Ca2+ regulation of heart contractility in Octopus

Abstract

Isometric force development of electrically paced preparations isolated from the systemic heart of Octopus vulgaris were utilized to examine the regulation of contractility by Ca²⁺. Increases in extracellular Ca²⁺, to the physiological level, resulted in enhancement of twitch force. For instance, at 36 beats · min⁻¹ an increase in Ca²⁺ from 3 to 9 mmol · l⁻¹ resulted in a threefold increase in twitch force development. When steady-state contraction at 12 beats · min⁻¹ was followed by a rest period of either 5 or 10 min, the first contraction always exhibited either an increase in twitch force or stayed unchanged such that post-rest twitch force was about 133% of the last value in the steady-state train. Ryanodine (12.5 μmol · l⁻¹), which is considered to be a specific inhibitor of the Ca²⁺ storage and release capabilities of the sarcoplasmic reticulum (SR), was applied to further assess Ca²⁺ handling. Twitch force fell to about 22% of the preteatment level in preparations paced at either 12 or 36 beats · min⁻¹. In all preparations the frequency transition from 12 to 36 beats · min⁻¹ was associated with an increase in resting tension. The␣increase␣was 37 ± 14% prior to ryanodine treatment and was significantly elevated to 127 ± 33% following treatment. When steady-state contraction at 36 beats · min⁻¹ was followed by a rest period of 10 s, the first contraction was not significantly different from the last beat in the train prior to ryanodine; however, with ryanodine treatment, post-rest twitch force development significantly decreased.

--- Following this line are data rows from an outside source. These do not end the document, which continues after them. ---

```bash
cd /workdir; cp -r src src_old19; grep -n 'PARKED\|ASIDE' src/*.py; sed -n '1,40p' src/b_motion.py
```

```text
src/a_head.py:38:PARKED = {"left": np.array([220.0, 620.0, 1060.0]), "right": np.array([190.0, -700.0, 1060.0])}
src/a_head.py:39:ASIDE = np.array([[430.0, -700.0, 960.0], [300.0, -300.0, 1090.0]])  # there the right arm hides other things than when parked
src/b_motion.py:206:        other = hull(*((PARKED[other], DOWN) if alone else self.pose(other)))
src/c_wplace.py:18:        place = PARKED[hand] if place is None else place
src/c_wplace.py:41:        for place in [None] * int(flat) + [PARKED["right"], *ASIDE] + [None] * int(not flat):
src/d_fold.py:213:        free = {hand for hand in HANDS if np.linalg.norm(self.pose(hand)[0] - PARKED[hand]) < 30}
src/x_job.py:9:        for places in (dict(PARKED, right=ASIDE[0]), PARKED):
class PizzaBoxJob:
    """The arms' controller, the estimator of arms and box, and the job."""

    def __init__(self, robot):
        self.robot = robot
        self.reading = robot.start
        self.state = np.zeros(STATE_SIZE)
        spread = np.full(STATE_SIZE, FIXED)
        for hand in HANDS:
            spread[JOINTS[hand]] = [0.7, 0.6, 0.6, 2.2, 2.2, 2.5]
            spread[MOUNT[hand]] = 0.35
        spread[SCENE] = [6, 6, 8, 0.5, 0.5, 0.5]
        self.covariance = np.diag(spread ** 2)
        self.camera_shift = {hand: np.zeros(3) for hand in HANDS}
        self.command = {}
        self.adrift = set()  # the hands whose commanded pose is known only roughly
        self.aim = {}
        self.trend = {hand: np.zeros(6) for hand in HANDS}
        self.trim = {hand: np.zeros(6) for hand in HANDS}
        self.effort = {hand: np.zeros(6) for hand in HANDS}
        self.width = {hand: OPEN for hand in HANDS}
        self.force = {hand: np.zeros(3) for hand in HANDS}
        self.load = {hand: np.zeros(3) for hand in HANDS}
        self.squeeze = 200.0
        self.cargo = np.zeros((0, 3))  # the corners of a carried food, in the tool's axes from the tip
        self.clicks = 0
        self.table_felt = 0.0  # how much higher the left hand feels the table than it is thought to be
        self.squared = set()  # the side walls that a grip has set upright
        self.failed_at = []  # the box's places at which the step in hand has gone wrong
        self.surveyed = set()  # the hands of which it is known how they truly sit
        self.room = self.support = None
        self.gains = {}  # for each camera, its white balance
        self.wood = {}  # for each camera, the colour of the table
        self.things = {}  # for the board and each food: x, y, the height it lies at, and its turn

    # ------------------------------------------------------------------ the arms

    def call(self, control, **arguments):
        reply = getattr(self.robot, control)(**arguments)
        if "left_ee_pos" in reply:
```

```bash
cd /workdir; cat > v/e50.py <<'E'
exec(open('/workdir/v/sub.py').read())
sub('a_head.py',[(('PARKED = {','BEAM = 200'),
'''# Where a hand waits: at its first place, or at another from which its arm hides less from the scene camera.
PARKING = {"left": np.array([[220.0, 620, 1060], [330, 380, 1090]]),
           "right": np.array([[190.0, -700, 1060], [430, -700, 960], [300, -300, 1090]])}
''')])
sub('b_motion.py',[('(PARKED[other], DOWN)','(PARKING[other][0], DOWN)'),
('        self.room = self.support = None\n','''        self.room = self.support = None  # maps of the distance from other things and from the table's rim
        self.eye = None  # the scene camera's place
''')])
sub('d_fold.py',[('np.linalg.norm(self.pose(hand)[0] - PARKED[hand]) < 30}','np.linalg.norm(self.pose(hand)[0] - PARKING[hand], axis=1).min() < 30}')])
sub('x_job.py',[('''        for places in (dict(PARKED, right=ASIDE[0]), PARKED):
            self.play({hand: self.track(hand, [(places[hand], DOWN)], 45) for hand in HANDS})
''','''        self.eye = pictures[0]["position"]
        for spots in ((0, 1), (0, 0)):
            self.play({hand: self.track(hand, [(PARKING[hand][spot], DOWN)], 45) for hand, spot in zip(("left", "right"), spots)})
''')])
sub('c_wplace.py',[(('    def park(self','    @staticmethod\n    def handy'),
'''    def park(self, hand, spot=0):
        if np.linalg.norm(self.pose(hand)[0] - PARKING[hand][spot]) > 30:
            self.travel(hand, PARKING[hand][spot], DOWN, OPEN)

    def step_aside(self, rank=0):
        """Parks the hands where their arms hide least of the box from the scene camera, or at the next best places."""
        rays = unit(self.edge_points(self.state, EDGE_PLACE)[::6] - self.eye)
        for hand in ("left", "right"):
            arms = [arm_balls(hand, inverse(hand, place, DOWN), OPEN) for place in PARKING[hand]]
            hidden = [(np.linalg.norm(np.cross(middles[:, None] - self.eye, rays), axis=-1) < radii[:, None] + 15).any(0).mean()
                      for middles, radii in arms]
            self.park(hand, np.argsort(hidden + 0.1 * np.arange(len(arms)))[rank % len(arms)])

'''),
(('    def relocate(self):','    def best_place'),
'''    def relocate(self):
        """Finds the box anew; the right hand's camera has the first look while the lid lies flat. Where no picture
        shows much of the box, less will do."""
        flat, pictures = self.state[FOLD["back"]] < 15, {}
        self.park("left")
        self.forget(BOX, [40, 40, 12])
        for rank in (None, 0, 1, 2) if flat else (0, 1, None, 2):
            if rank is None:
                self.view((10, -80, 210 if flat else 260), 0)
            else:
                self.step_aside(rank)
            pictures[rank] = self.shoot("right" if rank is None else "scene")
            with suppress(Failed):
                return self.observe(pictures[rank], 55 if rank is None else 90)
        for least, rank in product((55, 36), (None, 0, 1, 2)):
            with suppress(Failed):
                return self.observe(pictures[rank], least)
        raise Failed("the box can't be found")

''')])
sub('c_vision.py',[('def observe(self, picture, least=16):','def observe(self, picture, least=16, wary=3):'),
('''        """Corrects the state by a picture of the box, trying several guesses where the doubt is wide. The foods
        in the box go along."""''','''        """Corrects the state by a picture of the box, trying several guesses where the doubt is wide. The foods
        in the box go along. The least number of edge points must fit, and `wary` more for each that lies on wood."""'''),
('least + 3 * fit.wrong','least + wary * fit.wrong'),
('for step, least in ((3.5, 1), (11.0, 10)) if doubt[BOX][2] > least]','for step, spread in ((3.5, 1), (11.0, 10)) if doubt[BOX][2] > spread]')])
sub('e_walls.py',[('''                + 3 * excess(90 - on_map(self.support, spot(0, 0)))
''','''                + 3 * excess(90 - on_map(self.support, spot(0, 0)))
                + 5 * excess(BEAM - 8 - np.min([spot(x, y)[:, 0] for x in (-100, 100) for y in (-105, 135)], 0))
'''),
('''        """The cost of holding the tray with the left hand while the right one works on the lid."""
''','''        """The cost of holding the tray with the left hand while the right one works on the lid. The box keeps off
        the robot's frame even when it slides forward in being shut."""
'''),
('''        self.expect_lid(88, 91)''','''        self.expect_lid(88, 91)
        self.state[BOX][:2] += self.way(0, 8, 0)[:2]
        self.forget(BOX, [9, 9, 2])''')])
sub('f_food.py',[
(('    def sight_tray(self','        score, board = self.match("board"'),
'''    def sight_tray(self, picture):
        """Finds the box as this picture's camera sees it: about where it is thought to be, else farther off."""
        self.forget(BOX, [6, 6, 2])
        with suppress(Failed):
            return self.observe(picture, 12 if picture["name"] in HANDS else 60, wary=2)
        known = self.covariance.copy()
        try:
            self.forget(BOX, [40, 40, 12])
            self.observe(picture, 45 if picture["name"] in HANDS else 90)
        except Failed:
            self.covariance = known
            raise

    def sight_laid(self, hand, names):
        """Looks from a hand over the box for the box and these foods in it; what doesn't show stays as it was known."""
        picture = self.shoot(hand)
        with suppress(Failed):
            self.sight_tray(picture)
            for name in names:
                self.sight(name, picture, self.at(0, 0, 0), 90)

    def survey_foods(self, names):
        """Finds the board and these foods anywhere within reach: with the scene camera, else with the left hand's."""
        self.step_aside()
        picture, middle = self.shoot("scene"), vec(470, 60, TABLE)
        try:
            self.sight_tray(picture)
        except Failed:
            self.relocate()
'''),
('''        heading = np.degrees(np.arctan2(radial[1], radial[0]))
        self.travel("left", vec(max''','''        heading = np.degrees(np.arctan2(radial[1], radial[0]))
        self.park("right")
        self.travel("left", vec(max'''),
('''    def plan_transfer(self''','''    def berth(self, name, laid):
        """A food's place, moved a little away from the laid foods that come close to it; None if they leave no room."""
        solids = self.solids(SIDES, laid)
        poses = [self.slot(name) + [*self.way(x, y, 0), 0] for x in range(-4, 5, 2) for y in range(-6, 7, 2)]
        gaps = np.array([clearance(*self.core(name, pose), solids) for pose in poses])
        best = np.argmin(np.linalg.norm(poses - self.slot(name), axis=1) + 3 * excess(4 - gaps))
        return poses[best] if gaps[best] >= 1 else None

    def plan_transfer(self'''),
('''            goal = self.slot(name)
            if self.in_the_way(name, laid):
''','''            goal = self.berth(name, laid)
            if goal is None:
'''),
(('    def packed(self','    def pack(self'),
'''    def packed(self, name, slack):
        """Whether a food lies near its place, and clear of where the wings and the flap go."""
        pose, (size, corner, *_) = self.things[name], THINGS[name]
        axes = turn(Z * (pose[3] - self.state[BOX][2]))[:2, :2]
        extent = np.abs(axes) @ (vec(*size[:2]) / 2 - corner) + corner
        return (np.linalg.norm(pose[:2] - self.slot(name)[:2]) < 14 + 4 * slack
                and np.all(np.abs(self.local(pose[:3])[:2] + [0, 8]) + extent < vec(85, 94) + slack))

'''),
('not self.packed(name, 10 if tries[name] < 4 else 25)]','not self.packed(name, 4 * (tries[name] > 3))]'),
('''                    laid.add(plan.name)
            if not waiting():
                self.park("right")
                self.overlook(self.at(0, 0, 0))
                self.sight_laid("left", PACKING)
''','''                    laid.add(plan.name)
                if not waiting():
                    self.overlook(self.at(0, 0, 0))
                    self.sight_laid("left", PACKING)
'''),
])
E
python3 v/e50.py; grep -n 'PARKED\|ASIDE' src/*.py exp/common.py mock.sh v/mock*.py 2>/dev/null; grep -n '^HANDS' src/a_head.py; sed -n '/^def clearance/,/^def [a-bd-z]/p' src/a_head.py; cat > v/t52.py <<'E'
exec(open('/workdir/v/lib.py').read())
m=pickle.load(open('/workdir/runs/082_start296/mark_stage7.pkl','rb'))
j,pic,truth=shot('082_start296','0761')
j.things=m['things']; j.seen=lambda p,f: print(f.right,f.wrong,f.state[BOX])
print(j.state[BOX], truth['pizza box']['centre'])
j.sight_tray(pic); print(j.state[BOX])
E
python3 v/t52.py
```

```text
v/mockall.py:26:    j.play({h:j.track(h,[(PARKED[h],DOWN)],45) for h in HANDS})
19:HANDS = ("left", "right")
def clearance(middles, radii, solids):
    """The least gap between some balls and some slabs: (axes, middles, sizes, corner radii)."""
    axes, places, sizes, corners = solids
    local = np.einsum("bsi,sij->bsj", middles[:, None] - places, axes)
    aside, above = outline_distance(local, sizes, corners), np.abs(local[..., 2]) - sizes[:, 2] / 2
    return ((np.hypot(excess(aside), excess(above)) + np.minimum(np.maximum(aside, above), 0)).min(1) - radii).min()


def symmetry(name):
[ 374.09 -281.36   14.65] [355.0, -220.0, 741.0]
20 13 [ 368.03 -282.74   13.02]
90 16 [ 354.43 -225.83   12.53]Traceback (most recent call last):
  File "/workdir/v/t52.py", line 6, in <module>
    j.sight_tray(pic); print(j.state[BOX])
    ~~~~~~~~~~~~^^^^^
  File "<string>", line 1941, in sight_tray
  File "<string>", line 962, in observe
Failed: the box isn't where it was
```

Twitch force development was regular at pacing rates of up to 300 beats · min⁻¹. Twitch force was maintained up to rates of 84 beats · min⁻¹ but␣decreased thereafter and reached a value of about 10% at 300 beats · min⁻¹. Resting tension increased substantially as frequency was elevated from 12 to 36 beats · min⁻¹ and then gradually increased as frequency was further elevated to 180 beats · min⁻¹. In conclusion, the Octopus ventricle is dependent upon extracellular Ca²⁺ for contraction. A post-rest potentiation of force development, the negative impact of ryanodine, and the ability to respond regularly at high pacing rates imply a strong reliance on the SR in Ca²⁺ cycling based on criteria established for vertebrate hearts.